The two lovers go on to walk through “streets hungover from days of glamour” and to hear, in proximity to the Battleship Potemkin, Odessa’s clocks striking noon. They have come to attain a certain intimacy not only with their adopted homeland but with the strange, foreign land that each of them initially was to the other. “Joy pours from my mouth, washing / the world in blue. This is what it / means to love you.”
It is a testament to Lack’s artistry that she has no need ever to identify that point in the cavorting and traveling when she and the young man cross the line and attain inseparability. Soon enough, they and the reader know. This quality leaps from a number of the later poems, in which Lack addresses her lover never by name but as “you.”
The power of this bond informs the short “Yom Kippur,” in which, on the young man’s return to the city, Lack wants to vent at him for having gone away, but her faith in the strength of what they have forged stays her hand. It also manifests itself when the figurative shoe is on the other foot, and Lack is back home in Northport, New York, late at night, missing her lover, with only a clock for company “whose red / digital glow never / seems to change.” She imagines the object of her devotion traveling east on a train in that other country, on a day whose chill “burrows into my heart.” She expresses her trust in him along with her concern about the fragility of a trust “no match for / that night when even the / clocks have stopped.” In some of the most resonant lines of this chapbook, Lack seems to convey a truth not only of this relationship but of her having lived with chronic pain from a young age: “Pain and I are cellmates / hurting like this is new.” Then the phone rings, and Lack decides to let it ring on, to “hear the / silence that surrounds it,” until she picks it up, and in a poetic sleight of hand, he answers.

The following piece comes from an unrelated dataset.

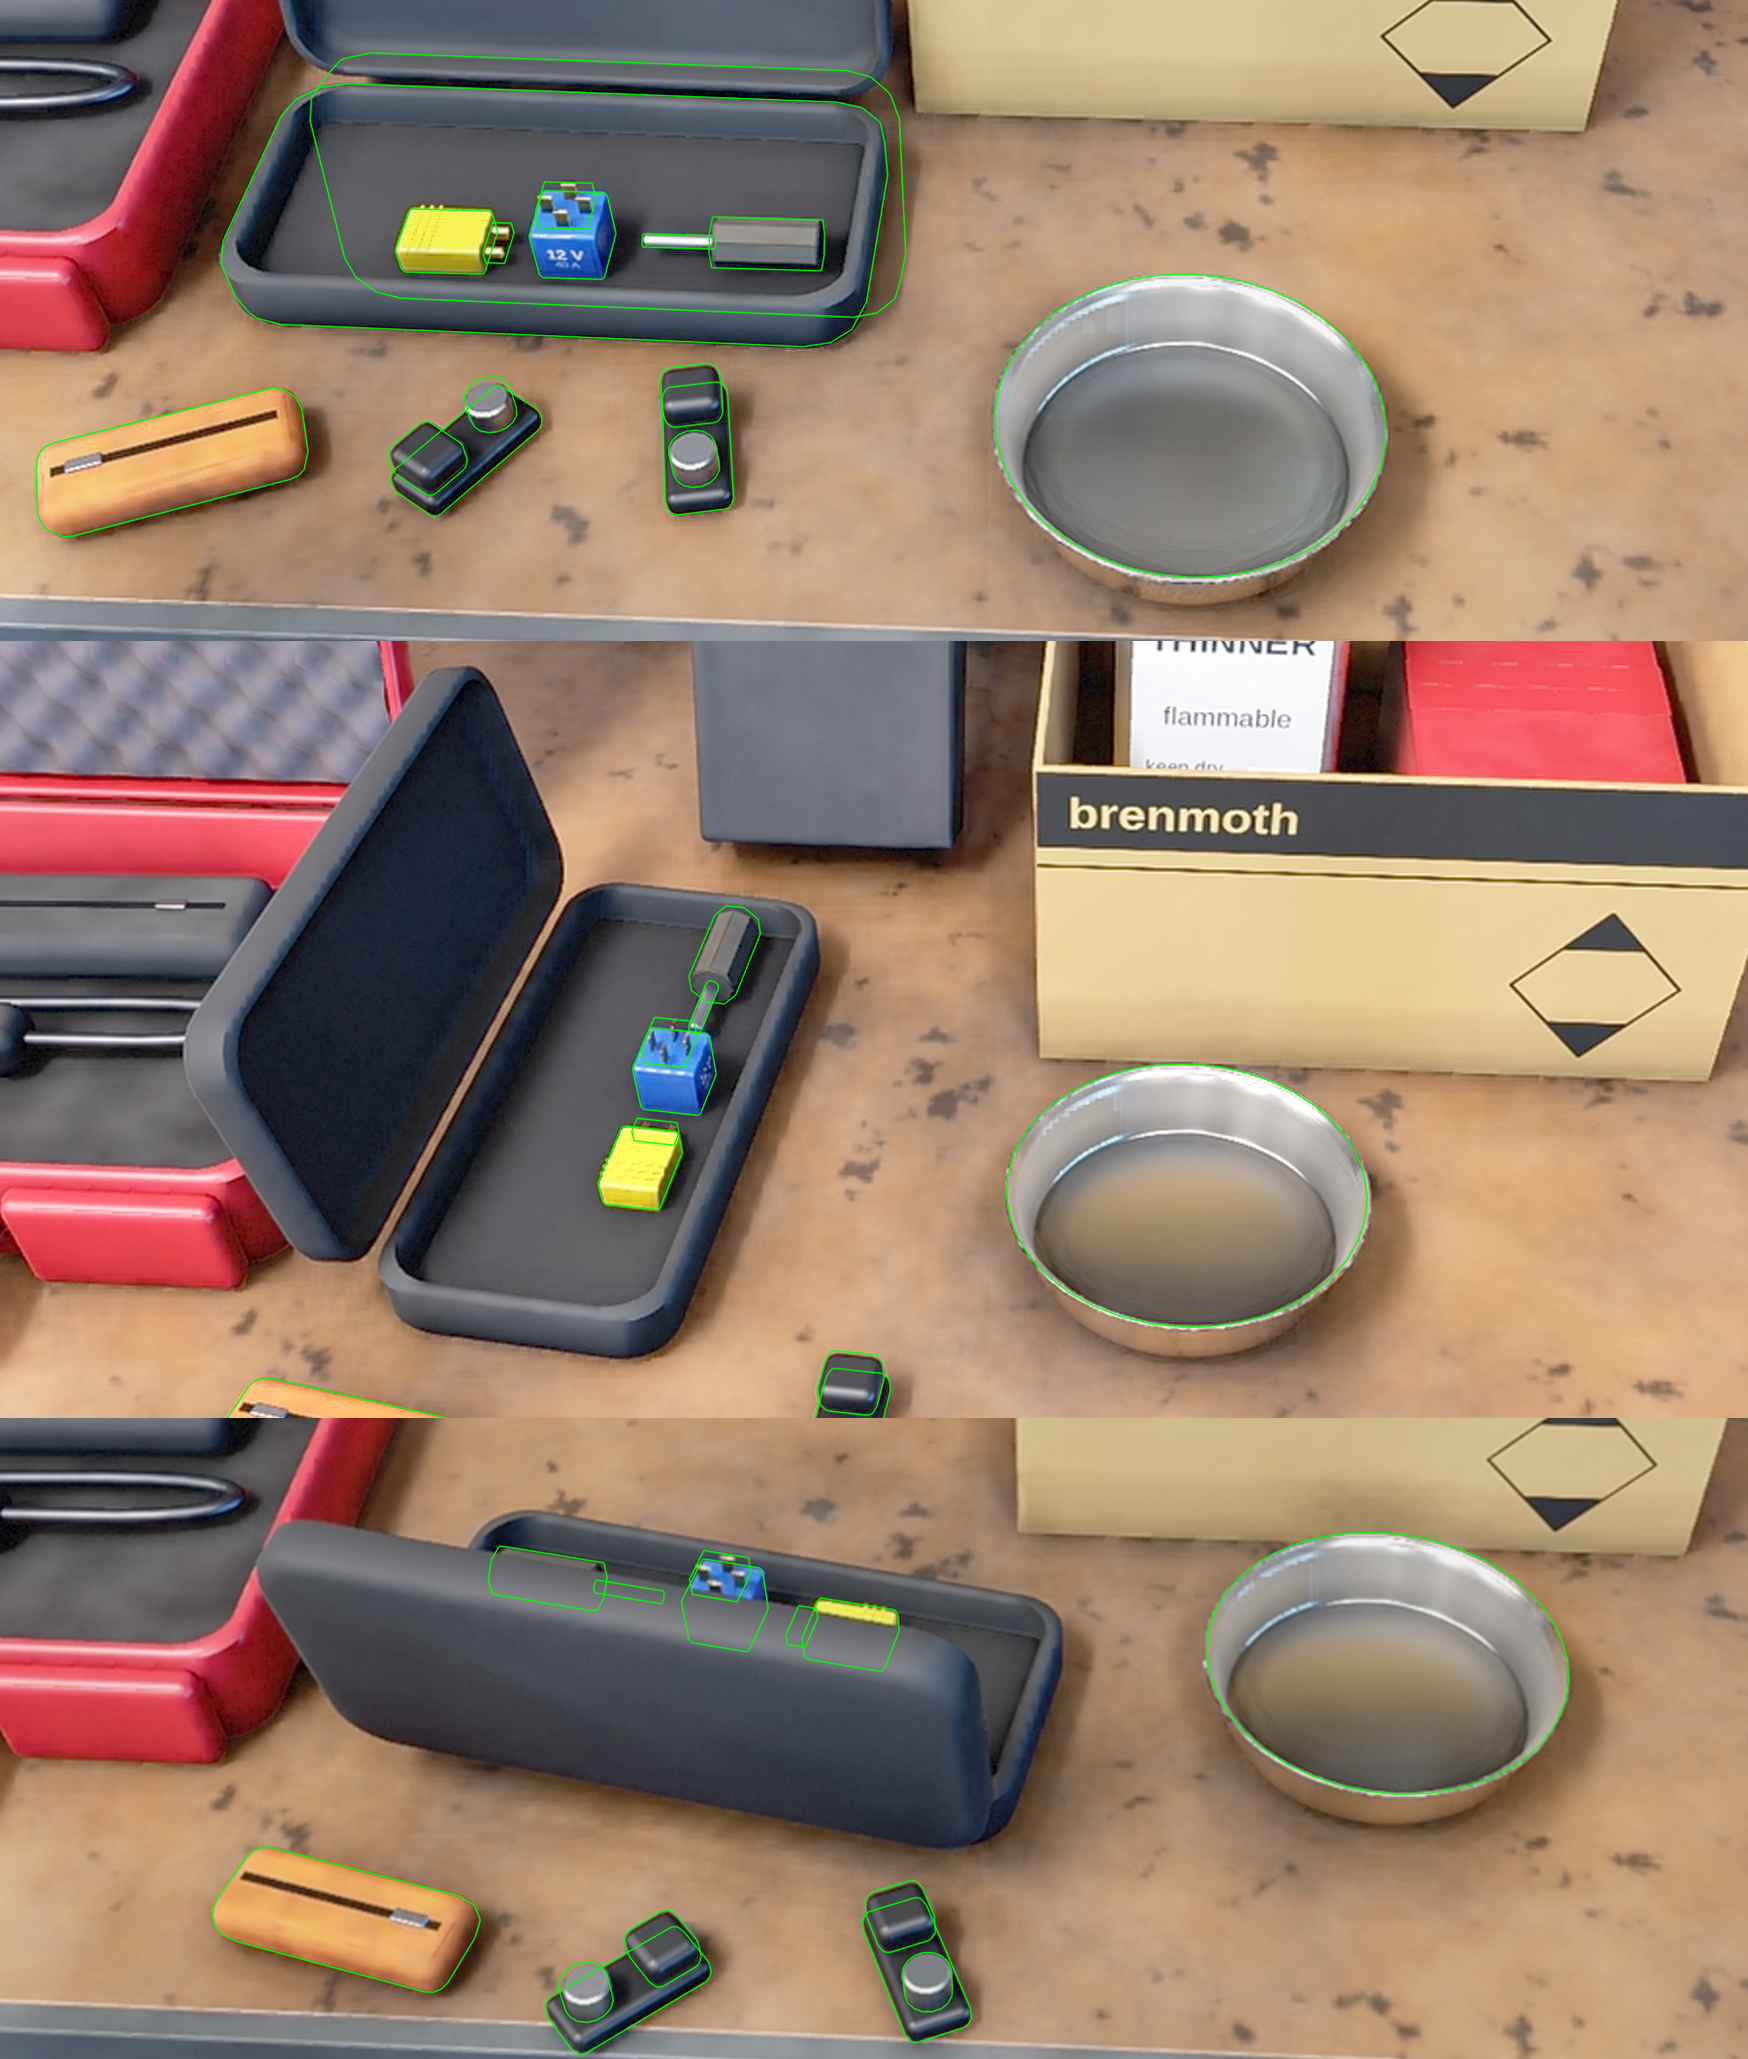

To accompany Lack on the journey of Kyivsky Waltz is to follow the arcs of two inseparable love stories, to fathom the depths of her passion for another human being and for Ukraine as it existed before the calamities of the present and as it still exists, outside time, in the mind and soul of a gifted poet.
About the reviewer: Michael Washburn is the author of The Uprooted and Other Stories, When We’re Grownups, and Stranger, Stranger. His short story “Confessions of a Spook” won Causeway Lit’s 2018 fiction contest, and another of his stories, “In the Flyover State,” was named a Distinguished Mystery Story of 2014 by Best American Mystery Stories.